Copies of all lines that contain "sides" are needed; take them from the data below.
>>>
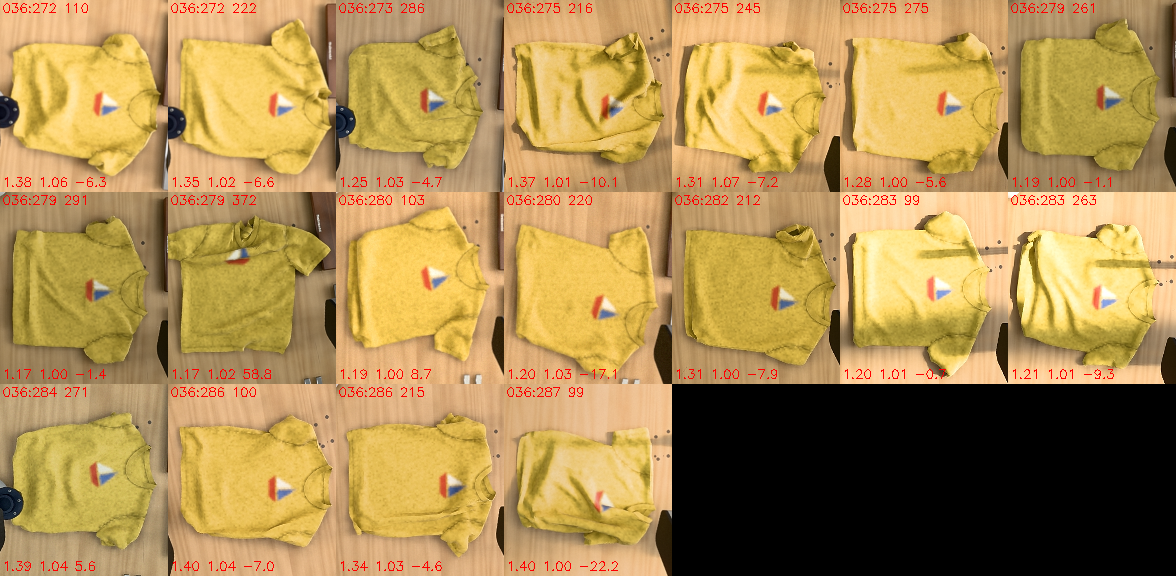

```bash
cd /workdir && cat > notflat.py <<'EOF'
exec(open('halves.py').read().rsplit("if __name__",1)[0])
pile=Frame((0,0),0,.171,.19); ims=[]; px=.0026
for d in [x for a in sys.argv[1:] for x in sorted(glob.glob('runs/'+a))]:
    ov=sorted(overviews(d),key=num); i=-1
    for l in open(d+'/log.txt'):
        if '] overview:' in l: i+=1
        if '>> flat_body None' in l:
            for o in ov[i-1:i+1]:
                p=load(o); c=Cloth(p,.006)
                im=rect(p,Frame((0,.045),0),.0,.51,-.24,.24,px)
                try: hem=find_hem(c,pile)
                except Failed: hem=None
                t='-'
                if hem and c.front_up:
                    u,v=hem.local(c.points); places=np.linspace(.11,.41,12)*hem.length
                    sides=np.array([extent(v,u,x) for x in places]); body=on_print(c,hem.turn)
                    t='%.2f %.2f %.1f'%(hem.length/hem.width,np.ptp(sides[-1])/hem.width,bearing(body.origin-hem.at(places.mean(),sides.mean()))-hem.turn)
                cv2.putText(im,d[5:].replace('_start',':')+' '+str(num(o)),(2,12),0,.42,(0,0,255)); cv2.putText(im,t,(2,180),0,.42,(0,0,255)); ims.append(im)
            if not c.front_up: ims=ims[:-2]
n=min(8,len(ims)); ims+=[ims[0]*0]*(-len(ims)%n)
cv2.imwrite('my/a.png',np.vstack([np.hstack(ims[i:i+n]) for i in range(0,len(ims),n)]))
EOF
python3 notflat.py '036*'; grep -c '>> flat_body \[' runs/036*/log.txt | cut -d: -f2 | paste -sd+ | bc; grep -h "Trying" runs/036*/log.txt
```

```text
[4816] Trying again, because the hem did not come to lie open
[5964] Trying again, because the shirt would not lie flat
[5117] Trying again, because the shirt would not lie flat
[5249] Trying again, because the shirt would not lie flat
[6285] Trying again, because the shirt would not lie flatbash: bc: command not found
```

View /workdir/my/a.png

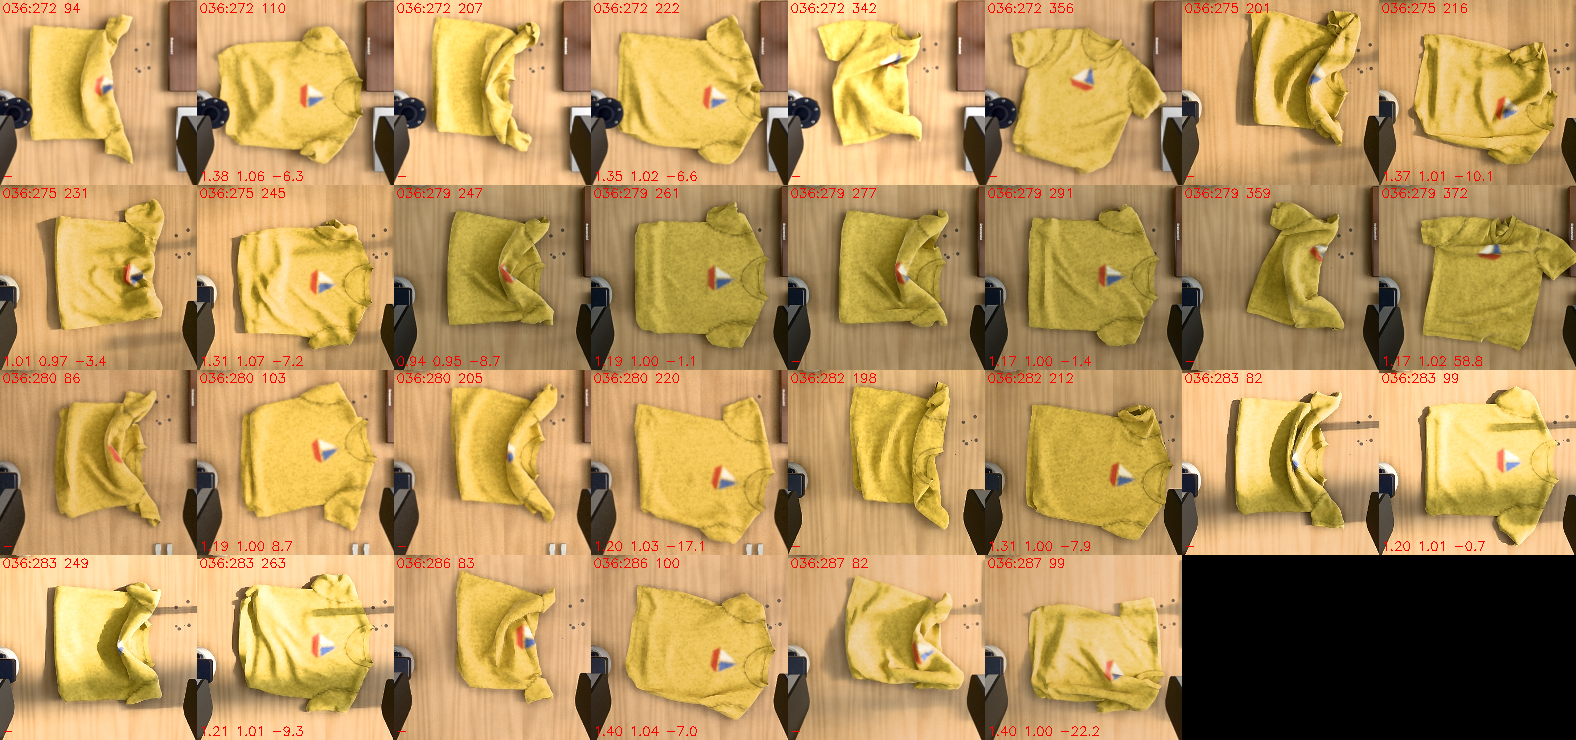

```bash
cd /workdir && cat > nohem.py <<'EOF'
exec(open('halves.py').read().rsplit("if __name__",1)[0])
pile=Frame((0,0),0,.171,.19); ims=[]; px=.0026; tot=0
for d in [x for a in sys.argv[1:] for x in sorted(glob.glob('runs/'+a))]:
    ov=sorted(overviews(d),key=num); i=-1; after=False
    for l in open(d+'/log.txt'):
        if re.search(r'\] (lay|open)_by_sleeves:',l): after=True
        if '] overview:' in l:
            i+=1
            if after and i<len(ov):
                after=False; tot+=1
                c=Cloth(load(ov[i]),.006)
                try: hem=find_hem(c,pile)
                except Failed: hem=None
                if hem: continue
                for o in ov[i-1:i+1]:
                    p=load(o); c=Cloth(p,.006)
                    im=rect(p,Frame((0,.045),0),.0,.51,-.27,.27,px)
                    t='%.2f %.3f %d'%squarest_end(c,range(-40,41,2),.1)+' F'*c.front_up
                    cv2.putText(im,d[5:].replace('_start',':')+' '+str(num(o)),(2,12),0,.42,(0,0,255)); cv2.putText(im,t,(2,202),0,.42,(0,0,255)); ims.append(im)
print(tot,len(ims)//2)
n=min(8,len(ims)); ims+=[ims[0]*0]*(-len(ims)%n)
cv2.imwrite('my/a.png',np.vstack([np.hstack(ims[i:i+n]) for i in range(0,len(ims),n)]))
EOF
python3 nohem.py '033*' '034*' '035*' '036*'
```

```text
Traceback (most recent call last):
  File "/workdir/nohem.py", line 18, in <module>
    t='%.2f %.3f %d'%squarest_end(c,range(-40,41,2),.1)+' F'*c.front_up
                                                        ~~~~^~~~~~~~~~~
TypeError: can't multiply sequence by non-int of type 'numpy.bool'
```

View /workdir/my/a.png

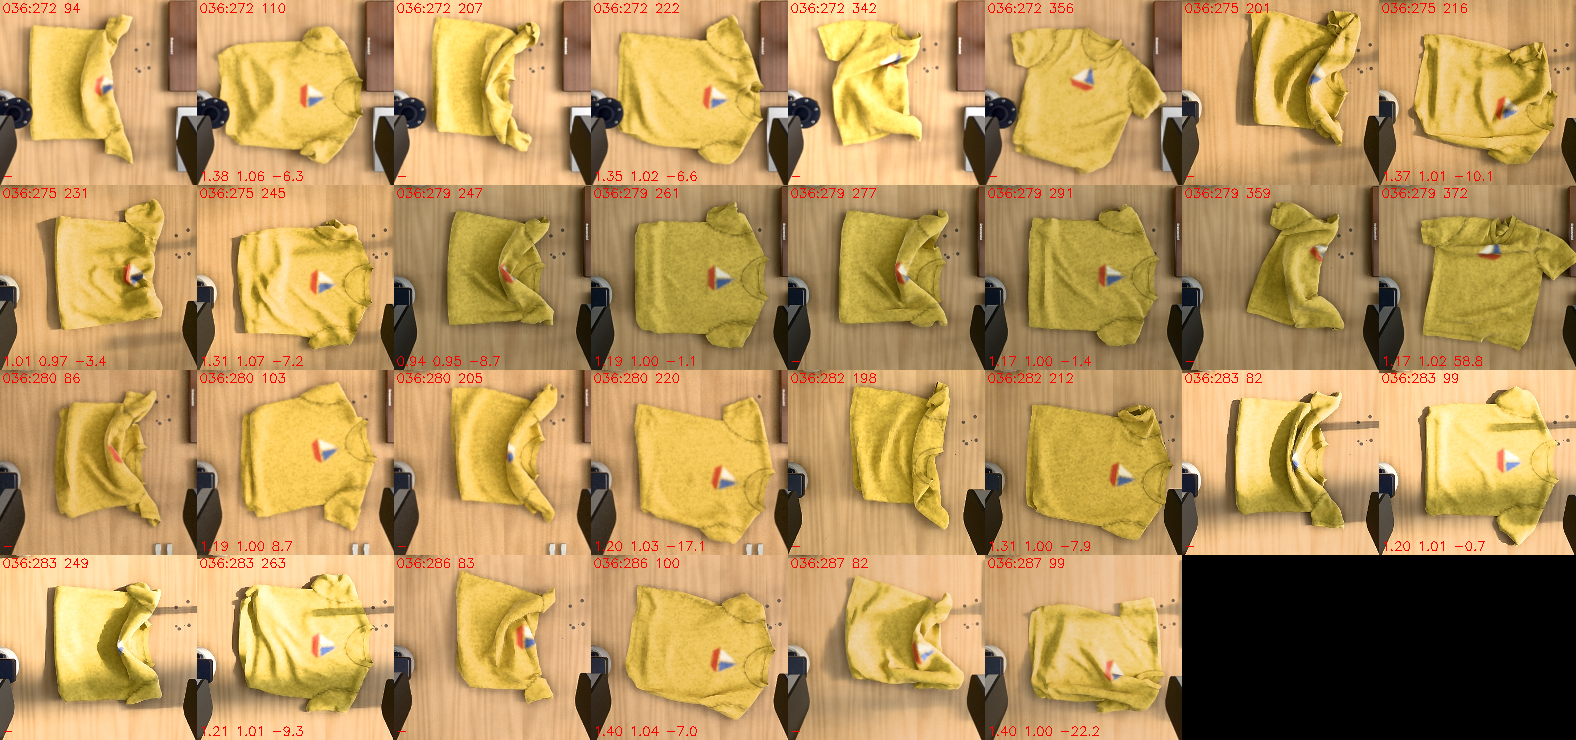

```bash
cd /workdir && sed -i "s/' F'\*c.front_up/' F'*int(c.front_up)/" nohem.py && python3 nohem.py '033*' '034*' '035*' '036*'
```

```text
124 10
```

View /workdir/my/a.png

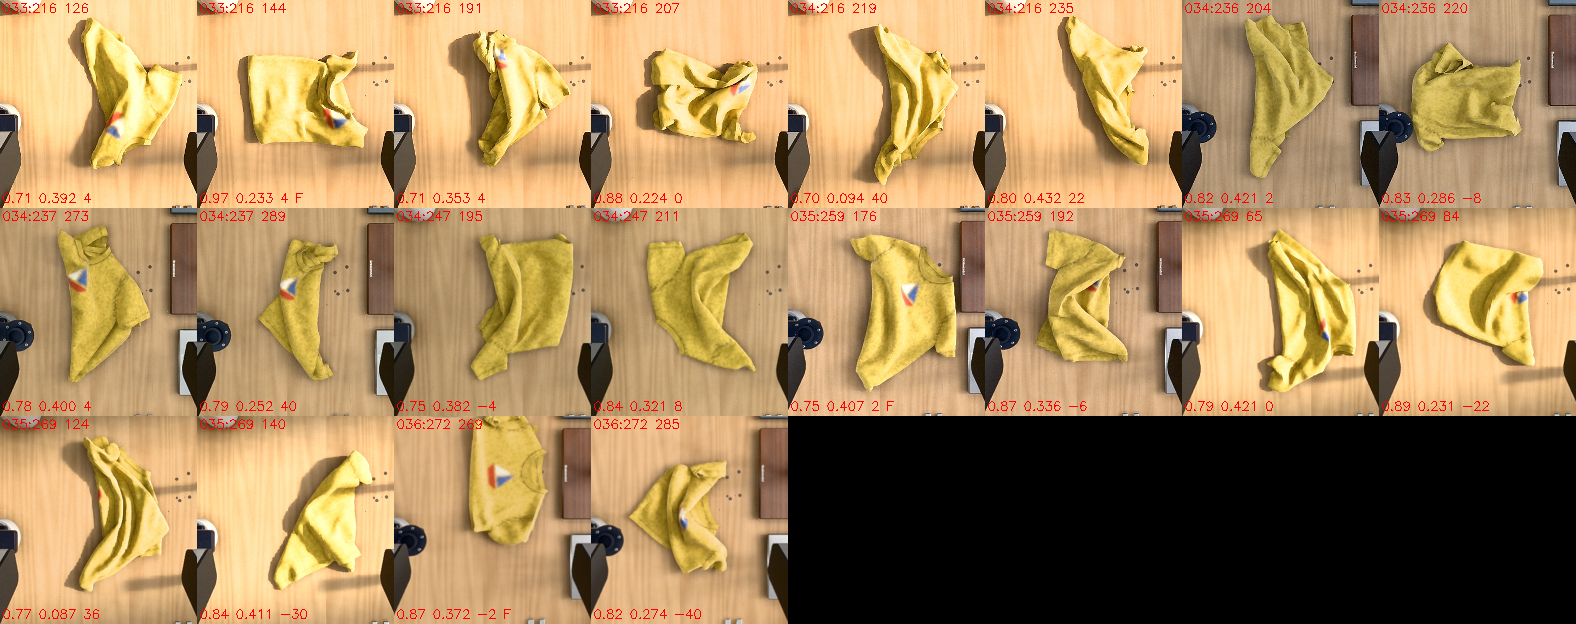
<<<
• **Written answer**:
                    sides=np.array([extent(v,u,x) for x in places]); body=on_print(c,hem.turn)
                    t='%.2f %.2f %.1f'%(hem.length/hem.width,np.ptp(sides[-1])/hem.width,bearing(body.origin-hem.at(places.mean(),sides.mean()))-hem.turn)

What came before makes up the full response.